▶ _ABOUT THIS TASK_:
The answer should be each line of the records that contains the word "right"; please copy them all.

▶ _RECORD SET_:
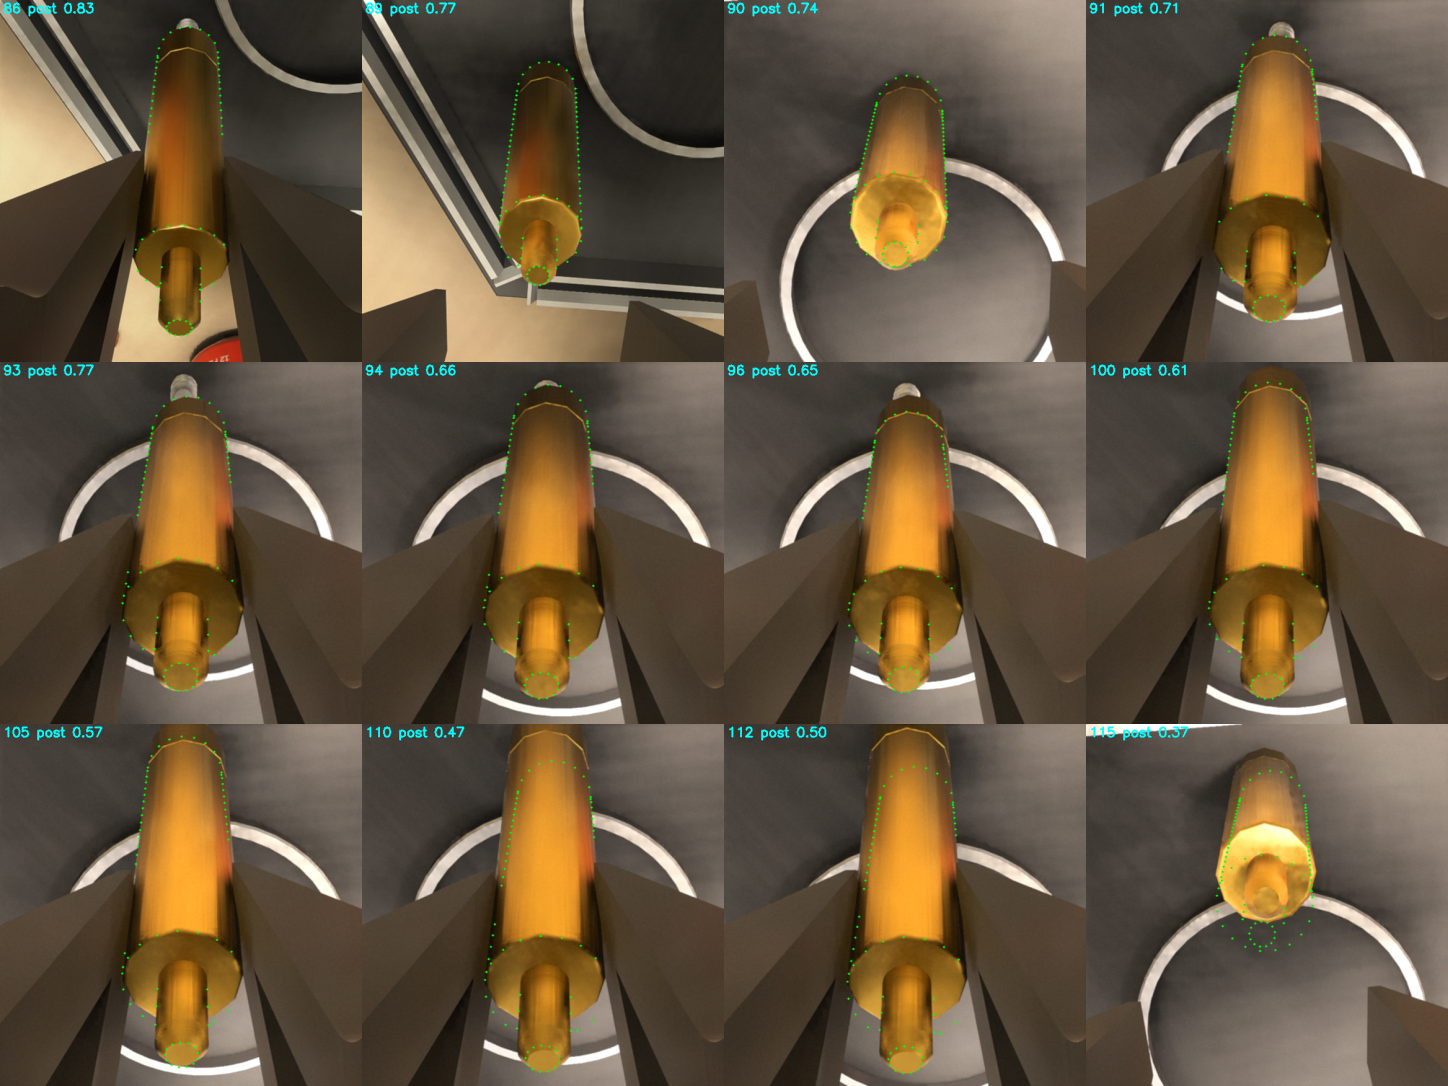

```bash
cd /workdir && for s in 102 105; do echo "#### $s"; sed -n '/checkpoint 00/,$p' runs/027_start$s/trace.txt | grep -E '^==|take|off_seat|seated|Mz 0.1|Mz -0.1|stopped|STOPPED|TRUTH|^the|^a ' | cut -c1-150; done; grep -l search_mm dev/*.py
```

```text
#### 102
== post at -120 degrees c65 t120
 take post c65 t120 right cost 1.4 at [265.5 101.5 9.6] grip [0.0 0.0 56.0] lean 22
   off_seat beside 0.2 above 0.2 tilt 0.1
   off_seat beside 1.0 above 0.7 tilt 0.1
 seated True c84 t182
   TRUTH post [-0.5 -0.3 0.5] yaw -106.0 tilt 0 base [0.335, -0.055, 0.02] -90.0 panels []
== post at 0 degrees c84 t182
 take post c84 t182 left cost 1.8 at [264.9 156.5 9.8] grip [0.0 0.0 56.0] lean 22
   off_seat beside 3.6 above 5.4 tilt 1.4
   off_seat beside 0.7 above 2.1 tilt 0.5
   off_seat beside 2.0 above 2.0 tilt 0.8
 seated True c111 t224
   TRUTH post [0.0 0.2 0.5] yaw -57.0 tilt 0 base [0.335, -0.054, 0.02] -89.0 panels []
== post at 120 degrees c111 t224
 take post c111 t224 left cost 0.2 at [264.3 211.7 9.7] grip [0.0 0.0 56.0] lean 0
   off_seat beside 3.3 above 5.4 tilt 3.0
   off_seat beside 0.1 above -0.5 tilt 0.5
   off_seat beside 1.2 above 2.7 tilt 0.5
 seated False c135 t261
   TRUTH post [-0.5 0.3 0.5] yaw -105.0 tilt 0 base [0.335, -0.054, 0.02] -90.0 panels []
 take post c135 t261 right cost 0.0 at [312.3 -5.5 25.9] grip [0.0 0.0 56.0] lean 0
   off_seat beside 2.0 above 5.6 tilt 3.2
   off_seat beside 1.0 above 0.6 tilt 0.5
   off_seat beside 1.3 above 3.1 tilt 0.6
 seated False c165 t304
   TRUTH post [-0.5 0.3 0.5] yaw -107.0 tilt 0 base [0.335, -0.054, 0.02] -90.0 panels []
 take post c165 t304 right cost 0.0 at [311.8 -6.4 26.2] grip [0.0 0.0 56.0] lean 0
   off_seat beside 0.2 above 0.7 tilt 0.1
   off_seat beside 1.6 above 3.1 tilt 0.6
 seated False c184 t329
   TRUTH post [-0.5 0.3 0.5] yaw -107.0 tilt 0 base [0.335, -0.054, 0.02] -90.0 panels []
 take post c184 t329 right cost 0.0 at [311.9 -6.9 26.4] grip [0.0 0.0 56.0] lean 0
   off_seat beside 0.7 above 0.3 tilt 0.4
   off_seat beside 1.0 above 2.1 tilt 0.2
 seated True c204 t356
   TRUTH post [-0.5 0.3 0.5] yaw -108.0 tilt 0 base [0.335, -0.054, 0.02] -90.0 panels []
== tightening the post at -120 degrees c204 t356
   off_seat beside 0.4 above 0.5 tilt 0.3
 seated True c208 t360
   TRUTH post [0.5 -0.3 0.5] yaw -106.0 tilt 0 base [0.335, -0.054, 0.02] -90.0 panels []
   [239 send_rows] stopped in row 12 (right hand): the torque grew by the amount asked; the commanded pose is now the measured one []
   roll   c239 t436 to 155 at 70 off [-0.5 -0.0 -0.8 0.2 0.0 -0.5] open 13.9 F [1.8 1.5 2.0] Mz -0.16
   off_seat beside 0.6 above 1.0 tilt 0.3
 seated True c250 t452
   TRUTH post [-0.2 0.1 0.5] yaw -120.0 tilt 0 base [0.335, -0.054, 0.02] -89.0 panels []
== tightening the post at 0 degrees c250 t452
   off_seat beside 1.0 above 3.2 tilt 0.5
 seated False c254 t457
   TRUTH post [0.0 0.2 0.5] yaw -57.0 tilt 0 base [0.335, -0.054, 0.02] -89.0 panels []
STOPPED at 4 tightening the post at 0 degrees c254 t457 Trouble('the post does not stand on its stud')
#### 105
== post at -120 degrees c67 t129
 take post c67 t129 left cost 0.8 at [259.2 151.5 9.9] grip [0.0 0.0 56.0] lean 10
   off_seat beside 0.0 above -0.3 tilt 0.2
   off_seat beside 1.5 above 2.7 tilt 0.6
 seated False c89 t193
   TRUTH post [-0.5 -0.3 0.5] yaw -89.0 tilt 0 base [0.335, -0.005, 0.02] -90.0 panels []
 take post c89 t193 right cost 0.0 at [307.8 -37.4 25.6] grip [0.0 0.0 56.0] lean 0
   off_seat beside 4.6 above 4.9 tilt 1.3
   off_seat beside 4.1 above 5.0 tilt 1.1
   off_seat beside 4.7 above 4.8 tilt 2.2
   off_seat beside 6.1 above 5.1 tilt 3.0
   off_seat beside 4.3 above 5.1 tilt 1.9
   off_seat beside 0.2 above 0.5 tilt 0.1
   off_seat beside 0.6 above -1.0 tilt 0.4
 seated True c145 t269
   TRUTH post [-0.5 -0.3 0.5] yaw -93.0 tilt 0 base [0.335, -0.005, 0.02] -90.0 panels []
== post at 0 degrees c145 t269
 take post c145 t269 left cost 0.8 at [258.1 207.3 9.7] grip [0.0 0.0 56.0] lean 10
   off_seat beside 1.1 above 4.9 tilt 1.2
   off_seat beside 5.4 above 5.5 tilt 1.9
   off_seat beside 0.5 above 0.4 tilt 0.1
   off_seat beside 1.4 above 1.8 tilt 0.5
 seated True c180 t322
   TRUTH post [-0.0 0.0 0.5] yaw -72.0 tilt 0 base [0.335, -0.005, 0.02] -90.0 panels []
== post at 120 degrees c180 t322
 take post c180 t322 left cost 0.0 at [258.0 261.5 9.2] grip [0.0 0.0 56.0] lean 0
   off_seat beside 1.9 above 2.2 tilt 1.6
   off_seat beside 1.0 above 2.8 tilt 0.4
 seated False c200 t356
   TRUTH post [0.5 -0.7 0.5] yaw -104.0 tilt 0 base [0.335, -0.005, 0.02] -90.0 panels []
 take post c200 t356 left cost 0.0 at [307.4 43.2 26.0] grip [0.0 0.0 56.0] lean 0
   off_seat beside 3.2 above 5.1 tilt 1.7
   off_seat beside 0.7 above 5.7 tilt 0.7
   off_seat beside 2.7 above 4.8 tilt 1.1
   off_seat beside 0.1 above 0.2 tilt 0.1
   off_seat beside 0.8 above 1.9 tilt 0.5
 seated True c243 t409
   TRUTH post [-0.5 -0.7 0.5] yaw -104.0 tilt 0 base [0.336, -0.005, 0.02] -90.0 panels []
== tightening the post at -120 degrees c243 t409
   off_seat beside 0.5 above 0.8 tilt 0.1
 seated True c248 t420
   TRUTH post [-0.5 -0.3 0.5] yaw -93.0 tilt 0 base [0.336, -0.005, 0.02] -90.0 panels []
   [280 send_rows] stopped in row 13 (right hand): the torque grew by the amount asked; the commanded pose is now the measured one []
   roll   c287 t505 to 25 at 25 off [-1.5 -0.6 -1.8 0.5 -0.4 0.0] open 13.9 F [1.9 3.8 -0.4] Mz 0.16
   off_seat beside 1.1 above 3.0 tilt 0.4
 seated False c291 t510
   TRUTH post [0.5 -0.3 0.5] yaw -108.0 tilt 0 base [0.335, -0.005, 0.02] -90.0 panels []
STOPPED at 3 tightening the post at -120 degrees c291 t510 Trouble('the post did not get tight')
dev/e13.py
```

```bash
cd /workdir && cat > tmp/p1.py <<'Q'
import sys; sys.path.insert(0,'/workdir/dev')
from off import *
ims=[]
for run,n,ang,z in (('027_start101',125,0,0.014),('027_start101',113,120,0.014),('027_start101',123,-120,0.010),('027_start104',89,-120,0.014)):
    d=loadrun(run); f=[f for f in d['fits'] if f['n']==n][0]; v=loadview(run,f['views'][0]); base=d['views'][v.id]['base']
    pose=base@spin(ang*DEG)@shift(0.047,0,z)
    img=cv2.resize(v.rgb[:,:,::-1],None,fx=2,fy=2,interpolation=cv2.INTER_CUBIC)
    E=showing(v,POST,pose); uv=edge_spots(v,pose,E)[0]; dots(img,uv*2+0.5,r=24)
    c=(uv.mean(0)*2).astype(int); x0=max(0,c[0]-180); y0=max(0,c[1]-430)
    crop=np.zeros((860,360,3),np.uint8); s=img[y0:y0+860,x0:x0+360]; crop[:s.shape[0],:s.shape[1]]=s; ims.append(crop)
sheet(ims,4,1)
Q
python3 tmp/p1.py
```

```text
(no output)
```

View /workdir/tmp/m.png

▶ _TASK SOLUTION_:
 take post c65 t120 right cost 1.4 at [265.5 101.5 9.6] grip [0.0 0.0 56.0] lean 22
 take post c135 t261 right cost 0.0 at [312.3 -5.5 25.9] grip [0.0 0.0 56.0] lean 0
 take post c165 t304 right cost 0.0 at [311.8 -6.4 26.2] grip [0.0 0.0 56.0] lean 0
 take post c184 t329 right cost 0.0 at [311.9 -6.9 26.4] grip [0.0 0.0 56.0] lean 0
   [239 send_rows] stopped in row 12 (right hand): the torque grew by the amount asked; the commanded pose is now the measured one []
 take post c89 t193 right cost 0.0 at [307.8 -37.4 25.6] grip [0.0 0.0 56.0] lean 0
   [280 send_rows] stopped in row 13 (right hand): the torque grew by the amount asked; the commanded pose is now the measured one []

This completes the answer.